Reprezentacja Polski piłkarzy ręcznych rozpoczęła zgrupowanie w Gdańsku
15 piłkarzy ręcznych wzięło w czwartek udział w Gdańsku w pierwszym treningu reprezentacji Polski. W poniedziałek do kadry ma dołączyć pięciu występujących za granicą zawodników, a w środę biało-czerwoni polecą do Danii, gdzie zagrają w turnieju Golden League.
Na zgrupowanie w Gdańsku trener Piotr Przybecki powołał 20 zawodników, ale na pierwszych zajęciach, które w czwartek wieczorem odbyły się w hali AWFiS, pojawiło się 15 kadrowiczów. W tym gronie było dwóch występujących za granicą zawodników, prawi rozgrywający, Michał Szyba (Kadetten Schaffhausen) i Paweł Paczkowski (HC Motor Zaporoże).
Pozostałych pięciu grających poza Polską piłkarzy, których podczas najbliższego weekendu czekają mecze ligowe, powinno dołączyć do kadry w poniedziałek. To obrotowi Kamil Syprzak (FC Barcelona Lassa) i Walczak Patryk (Massy Essonne HB), bramkarz Piotr Wyszomirski (TVB Lemgo) oraz rozgrywający Rafał Przybylski (Fenix Toulouse Handball) i Piotr Chrapkowski (S.C. Magdeburg).
„W Gdańsku byliśmy już na zgrupowaniu. Bardzo nam się tutaj podobało, mieliśmy stworzone świetne warunki, dobrze się czuliśmy i dlatego postanowiliśmy wrócić nad morze. Pierwszy dzień obozu był luźniejszy, bo zawodnicy grali w środę ligowe mecze, do tego doszła też podróż do Gdańska. Od piątku będziemy już trenować dwa razy dziennie, na hali oraz siłowni” – wyjaśnił Przybecki.
W środę Polacy udadzą się do Danii, gdzie wezmą udział w turnieju Golden League. W czwartek biało-czerwoni zmierzą się z mistrzem świata i wicemistrzem olimpijskim Francją, dwa dni później zagrają z gospodarzami imprezy, złotymi medalistami igrzysk w Rio de Janeiro, a w niedzielę z wicemistrzem świata, Norwegią. Do Kopenhagi poleci 18 zawodników.

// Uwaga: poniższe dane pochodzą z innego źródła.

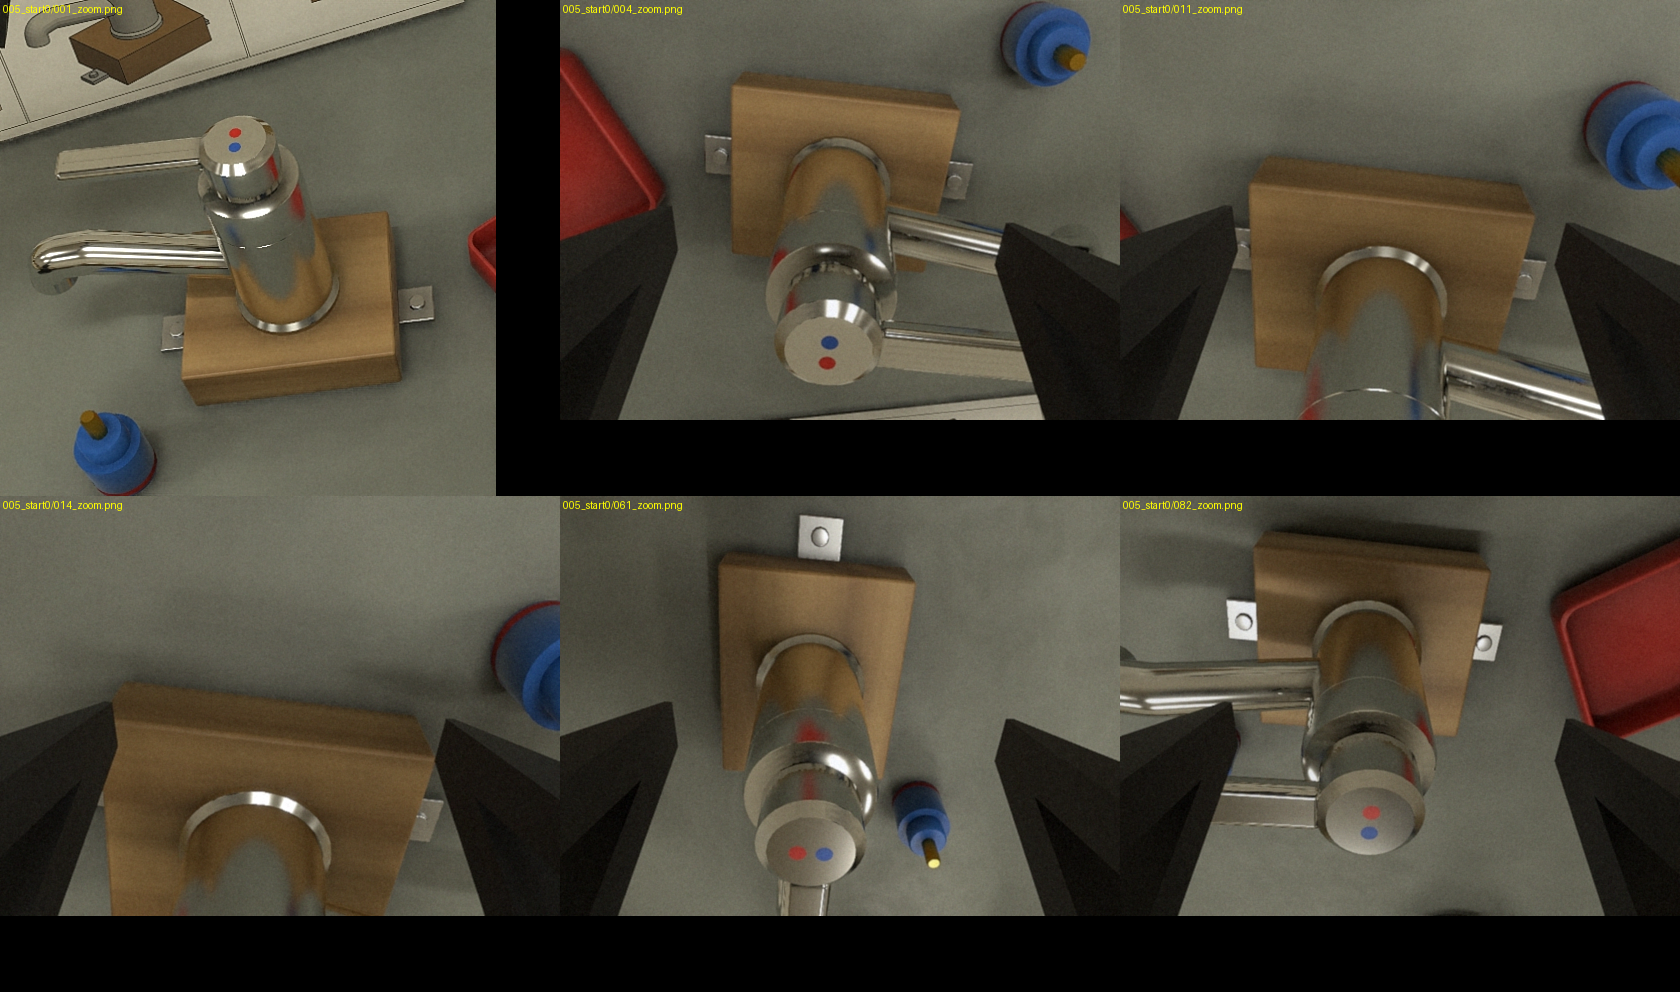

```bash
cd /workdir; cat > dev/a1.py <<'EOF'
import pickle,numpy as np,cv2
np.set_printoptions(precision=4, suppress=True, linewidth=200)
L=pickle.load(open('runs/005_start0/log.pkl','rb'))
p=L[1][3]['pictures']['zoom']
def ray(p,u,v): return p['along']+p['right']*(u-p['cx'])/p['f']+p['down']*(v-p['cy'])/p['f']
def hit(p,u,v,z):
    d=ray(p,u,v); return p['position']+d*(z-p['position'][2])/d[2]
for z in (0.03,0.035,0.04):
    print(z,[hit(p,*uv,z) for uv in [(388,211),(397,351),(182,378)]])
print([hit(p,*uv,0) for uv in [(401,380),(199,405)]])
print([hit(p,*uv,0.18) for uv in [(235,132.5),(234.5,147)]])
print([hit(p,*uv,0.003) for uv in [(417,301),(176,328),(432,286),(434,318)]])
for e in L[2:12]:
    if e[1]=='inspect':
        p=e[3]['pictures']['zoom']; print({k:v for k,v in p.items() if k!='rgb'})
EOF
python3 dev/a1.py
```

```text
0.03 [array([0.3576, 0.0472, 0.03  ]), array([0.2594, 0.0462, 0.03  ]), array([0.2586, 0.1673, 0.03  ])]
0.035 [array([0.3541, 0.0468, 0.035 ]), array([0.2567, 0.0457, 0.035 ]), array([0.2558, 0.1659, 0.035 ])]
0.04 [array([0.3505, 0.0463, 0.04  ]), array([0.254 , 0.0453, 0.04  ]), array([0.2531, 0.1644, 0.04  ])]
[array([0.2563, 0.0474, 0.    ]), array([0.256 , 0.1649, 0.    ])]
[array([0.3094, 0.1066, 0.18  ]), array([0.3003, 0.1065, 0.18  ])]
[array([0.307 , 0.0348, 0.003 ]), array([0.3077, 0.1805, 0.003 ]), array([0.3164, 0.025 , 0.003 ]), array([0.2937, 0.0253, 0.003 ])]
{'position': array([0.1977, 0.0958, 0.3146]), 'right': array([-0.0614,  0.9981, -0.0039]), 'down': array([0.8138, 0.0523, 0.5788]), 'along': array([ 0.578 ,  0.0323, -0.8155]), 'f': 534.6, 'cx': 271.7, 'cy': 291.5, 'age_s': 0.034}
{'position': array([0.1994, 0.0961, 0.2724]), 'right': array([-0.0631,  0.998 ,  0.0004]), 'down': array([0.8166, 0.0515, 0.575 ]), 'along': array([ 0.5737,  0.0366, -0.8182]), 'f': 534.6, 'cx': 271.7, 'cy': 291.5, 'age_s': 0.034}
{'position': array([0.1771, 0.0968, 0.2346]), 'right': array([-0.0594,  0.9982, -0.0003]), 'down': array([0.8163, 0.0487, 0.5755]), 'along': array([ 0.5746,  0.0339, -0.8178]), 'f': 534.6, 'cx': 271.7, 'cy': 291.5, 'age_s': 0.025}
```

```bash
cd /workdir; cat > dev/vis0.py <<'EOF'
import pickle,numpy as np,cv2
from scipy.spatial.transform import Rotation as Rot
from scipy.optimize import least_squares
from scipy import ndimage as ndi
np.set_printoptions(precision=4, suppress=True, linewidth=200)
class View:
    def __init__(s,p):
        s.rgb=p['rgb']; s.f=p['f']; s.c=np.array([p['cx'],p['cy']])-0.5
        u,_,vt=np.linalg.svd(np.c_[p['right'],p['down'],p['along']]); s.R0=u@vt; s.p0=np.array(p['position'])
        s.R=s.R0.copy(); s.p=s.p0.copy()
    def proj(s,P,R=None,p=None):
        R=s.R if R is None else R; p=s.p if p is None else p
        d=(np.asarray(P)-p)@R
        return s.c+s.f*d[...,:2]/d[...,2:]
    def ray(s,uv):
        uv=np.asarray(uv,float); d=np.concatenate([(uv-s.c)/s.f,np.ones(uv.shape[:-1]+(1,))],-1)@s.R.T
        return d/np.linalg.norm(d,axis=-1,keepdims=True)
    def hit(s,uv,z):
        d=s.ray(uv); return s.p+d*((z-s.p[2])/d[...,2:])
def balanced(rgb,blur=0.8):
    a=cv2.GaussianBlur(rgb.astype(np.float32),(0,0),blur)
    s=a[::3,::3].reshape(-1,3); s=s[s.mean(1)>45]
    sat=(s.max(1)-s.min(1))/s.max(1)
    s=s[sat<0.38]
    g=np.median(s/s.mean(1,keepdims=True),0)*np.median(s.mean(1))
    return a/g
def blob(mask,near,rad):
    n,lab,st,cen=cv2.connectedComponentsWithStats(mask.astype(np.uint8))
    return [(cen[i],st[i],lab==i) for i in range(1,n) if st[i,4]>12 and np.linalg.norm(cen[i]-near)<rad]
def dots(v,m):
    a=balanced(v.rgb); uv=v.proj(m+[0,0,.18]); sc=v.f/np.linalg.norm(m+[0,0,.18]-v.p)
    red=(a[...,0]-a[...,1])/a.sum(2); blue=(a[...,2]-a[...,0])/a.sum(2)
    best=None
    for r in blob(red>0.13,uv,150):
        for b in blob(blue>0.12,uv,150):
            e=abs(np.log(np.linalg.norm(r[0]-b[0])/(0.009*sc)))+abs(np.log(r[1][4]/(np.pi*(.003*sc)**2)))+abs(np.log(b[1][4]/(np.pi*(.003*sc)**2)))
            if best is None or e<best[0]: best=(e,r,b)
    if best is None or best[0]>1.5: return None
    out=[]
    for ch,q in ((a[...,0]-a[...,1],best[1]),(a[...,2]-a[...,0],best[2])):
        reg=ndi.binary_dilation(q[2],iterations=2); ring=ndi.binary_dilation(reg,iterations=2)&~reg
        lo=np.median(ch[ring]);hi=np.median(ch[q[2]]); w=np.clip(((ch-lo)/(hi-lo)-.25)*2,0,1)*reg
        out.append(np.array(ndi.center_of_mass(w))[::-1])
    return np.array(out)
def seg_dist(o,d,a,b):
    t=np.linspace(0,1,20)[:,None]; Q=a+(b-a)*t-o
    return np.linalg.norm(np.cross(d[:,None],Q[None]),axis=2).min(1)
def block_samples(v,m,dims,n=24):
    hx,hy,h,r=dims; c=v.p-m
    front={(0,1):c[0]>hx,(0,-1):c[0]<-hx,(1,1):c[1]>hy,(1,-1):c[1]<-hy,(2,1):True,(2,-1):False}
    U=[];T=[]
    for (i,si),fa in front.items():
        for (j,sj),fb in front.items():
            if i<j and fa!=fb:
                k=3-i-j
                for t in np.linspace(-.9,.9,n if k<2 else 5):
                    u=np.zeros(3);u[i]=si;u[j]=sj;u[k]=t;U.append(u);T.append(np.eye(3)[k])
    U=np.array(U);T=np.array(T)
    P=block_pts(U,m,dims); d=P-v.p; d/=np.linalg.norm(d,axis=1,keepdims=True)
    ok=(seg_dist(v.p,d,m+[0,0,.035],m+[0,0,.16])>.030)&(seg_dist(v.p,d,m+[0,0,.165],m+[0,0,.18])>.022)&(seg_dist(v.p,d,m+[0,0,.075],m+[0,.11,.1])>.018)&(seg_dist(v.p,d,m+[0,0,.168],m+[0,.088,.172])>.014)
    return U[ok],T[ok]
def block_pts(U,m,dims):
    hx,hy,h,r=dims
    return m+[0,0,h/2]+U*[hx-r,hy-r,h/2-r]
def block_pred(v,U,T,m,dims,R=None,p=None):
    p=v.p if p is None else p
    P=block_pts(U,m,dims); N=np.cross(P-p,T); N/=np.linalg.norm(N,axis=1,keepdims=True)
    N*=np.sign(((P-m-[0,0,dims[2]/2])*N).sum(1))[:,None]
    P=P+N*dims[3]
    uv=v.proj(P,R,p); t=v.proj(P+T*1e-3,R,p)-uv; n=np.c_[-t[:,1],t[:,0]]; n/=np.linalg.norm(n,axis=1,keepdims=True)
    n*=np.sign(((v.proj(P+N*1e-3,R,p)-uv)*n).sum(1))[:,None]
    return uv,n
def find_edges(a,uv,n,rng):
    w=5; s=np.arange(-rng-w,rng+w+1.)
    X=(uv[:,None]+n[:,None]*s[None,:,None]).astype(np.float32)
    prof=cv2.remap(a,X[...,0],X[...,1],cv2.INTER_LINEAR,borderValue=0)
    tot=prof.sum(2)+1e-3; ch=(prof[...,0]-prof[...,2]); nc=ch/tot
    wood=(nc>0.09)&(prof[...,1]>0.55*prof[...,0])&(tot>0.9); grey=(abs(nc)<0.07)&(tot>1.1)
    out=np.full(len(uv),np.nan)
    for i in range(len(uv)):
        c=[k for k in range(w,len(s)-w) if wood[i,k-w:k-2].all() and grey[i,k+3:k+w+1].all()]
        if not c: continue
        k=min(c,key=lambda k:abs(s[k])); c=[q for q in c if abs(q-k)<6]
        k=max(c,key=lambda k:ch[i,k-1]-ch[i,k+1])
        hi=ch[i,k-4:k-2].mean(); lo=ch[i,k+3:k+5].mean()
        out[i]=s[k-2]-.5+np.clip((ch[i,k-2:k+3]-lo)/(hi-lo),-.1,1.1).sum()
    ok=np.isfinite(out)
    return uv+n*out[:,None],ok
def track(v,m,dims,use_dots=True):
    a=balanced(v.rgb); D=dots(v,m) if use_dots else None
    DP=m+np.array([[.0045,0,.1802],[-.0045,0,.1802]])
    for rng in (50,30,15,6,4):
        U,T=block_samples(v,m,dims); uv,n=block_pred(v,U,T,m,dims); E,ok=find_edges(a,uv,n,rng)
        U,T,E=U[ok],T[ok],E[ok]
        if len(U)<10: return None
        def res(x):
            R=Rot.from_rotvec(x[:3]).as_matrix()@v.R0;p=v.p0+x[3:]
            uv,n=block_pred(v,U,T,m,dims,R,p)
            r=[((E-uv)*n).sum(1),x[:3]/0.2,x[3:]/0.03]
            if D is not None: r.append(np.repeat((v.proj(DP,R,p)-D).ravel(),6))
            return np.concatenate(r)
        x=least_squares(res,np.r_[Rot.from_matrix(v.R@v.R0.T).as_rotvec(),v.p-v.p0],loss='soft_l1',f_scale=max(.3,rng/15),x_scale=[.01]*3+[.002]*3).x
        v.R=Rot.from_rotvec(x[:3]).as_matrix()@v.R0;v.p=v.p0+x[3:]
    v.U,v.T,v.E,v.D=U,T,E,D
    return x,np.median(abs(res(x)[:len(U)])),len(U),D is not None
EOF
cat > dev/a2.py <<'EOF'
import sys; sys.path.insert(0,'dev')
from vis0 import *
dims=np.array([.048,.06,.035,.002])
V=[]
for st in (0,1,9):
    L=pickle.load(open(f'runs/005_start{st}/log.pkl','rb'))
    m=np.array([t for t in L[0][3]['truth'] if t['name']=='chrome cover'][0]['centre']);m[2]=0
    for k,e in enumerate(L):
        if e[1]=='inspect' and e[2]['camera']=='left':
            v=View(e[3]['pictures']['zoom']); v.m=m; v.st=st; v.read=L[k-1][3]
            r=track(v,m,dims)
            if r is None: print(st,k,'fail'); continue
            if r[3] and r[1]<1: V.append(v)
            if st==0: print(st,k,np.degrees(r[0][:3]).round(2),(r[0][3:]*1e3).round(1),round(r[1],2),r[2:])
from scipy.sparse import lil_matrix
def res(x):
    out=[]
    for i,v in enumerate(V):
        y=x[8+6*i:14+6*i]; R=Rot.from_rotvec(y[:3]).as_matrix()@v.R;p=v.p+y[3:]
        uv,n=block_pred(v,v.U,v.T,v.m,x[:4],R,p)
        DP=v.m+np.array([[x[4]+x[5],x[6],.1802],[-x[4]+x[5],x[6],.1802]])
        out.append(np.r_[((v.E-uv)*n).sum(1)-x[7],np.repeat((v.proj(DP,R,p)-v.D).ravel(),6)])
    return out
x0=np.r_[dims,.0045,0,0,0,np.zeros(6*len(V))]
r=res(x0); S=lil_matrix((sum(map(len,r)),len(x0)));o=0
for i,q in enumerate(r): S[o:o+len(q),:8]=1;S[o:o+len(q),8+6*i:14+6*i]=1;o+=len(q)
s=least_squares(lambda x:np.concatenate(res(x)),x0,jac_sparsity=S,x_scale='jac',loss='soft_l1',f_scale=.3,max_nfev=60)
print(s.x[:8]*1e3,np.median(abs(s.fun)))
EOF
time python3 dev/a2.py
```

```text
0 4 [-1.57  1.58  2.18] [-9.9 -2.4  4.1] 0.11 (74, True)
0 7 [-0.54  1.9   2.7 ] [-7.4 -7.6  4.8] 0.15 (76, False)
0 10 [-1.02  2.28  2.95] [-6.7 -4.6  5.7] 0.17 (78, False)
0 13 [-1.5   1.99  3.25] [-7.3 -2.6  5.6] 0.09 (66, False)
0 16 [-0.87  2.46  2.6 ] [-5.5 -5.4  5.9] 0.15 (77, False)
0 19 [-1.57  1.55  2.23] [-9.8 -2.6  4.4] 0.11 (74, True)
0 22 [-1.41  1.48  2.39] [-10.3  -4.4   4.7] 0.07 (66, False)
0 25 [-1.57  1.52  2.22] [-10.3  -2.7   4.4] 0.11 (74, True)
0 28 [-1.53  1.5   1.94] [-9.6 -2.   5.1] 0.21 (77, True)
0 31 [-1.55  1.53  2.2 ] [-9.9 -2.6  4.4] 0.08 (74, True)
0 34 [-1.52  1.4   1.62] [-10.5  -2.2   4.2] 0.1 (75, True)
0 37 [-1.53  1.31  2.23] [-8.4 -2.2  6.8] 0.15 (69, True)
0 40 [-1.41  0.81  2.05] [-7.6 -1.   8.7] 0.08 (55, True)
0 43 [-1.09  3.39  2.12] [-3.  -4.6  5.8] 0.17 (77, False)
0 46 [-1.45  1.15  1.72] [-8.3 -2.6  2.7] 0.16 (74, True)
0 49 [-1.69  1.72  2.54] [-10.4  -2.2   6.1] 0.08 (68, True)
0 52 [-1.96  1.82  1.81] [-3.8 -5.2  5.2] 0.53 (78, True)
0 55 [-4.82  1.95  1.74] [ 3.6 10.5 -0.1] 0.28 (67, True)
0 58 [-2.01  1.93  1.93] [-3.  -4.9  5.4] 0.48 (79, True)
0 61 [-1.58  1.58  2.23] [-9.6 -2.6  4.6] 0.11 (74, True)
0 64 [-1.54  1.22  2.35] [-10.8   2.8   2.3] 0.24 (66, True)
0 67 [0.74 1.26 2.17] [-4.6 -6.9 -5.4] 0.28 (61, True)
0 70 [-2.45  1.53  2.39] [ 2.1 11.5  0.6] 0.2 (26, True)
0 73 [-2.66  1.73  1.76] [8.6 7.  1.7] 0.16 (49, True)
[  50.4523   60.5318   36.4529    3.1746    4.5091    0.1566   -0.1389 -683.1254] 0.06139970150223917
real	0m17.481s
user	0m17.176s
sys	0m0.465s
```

„Obsada tego turnieju jest niezwykle mocna, ale to mnie bardzo cieszy. Do reprezentacji wróciło pięciu zawodników, którzy z powodu kontuzji nie wystąpili w ostatnich eliminacyjnych meczach mistrzostw Europy z Serbią i Rumunią. Tomasz i Maciej Gębala, Piotrek Wyszomirski, Michał Szyba i Paweł Paczkowski mają oczywiście za sobą reprezentacyjne doświadczenie, ale w tej kadrze są nowymi postaciami i muszą zgrać się z grupą. Ta integracja najlepiej dokona się w konfrontacji z tak klasowymi zespołami” – dodał.
Kadrowicze wrócą do Gdańska pod koniec grudnia. Pomiędzy świętami maję zaplanowane krótkie zgrupowanie oraz udział w towarzyskim turnieju w Ergo Arenie, w którym wystąpią także Bahrajn, Białoruś i Japonia.
W styczniu Polacy wezmą udział w podobnej imprezie w Hiszpanii, a w dniach 12-14 stycznia czeka ich w Portugalii rywalizacja w eliminacyjnym turnieju mistrzostw świata 2019. Do dalszej fazy zakwalifikuje się tylko zwycięzca, a przeciwnikami ekipy trenera Przybeckiego, poza gospodarzami, będą reprezentacje Kosowa i Cypru.
„To jest właśnie nasza główna i docelowa impreza, do której krok po kroku zmierzają wszystkie nasze przygotowania” – podsumował 45-letni szkoleniowiec.
W Gdańsku, pod wodzą trenera Patryka Rombla, trenuje także druga reprezentacja.